The amount of consumer data available to businesses has skyrocketed in recent years. Between 2012 and 2016, the amount of available data almost doubled each year, from 4bn to 30bn units.

Previous research from the DMA has found that consumers are more and more willing to share their data, especially where organisations are well trusted and transparent.

But how do businesses use this hoard of data to refine their business practices, improve efficiency and generate profit? The new Achieving business impact with data report from McKinsey breaks the process down in to the collection of data and refinement of data.

First, consumer data has to be collected and stored. While tech giants like Google and Amazon are collecting swathes of consumer data, the key for good data collection actually lies in selectivity, according to the authors, Niko Mohr Holger Hürtgen:

It is simply impractical (and perhaps impossible) to collect and save every bit of the tera- and petabytes of data that will be generated every second.

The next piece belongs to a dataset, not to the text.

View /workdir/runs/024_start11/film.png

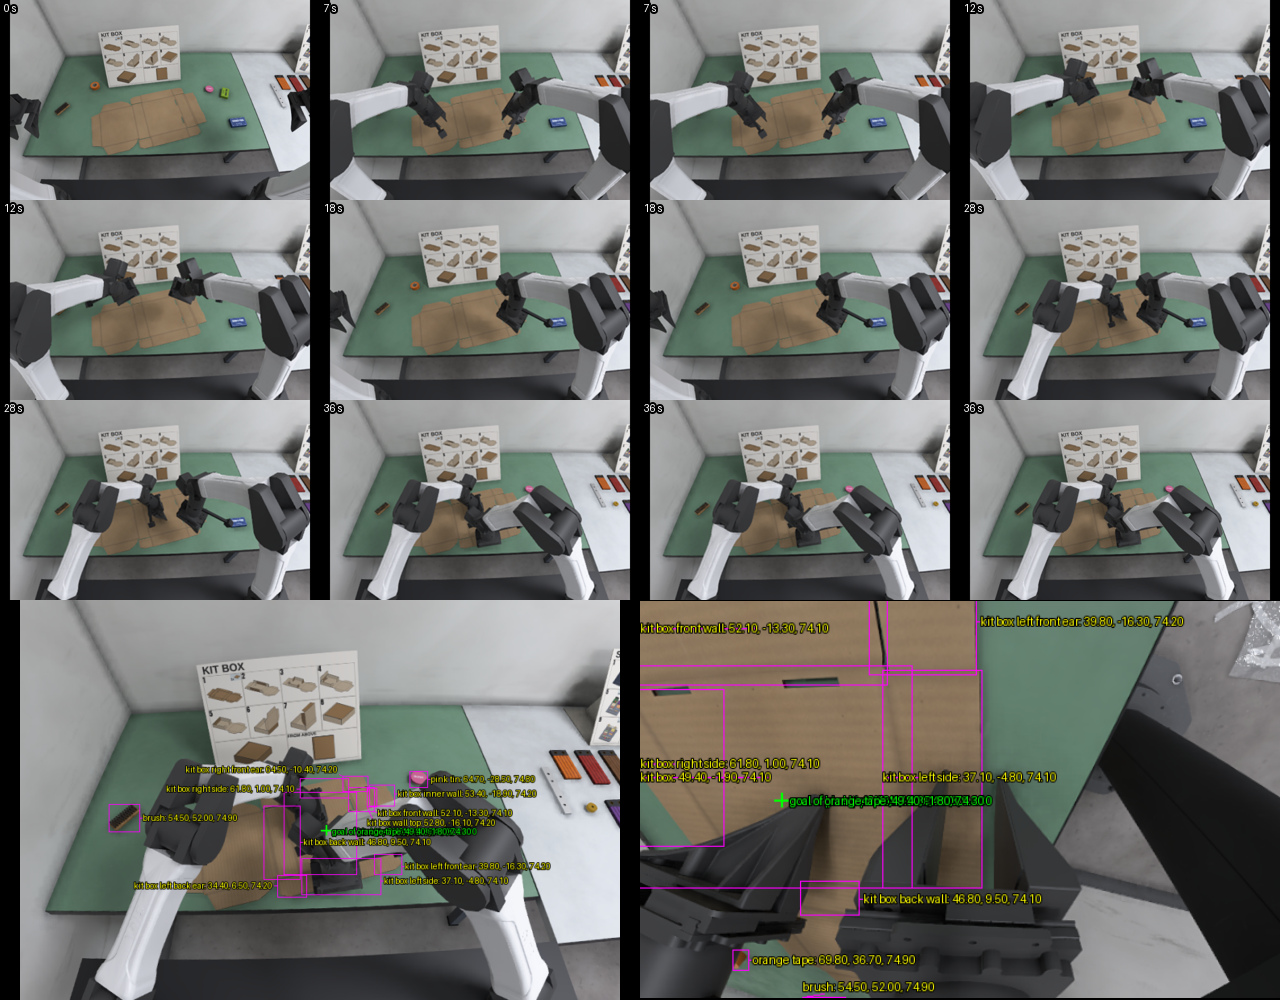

Defining certain requirements based on particular use cases will help ensure that only relevant data is captured”.

They also suggest a more traditional, scientific approach to data collection – with a specific hypothesis in mind – could be more useful than the often-lauded “big data” approach. Answering a specific question of interest can be more useful than searching for patterns amongst many data-points – the insight needle in the data haystack.

Then, this raw data must be refined. Here, the authors suggest a two-step “man and machine” approach – enriching the data with human insights, and pattern-discovery using machine learning. The job of the human is to clean, combine and enrich the data, before translating it into something that algorithms can easily understand.

The combination of human hypothesis-driven input and new surprising patterns that machines reveal is the winning combination. Creating new features just helps the machine find patterns better and also helps humans better describe and act on these patterns”, the authors said.

How you process your data is up to you – using traditional analytics methods to describe the present, or predict and change the future – or using complex machine-learning algorithms.

Finally, the data must be turned in to actionable insights and these insights used to change the behaviour of your employees and shape the state of your business. This way, consumer data can become a tool to drive innovation in the marketing industry.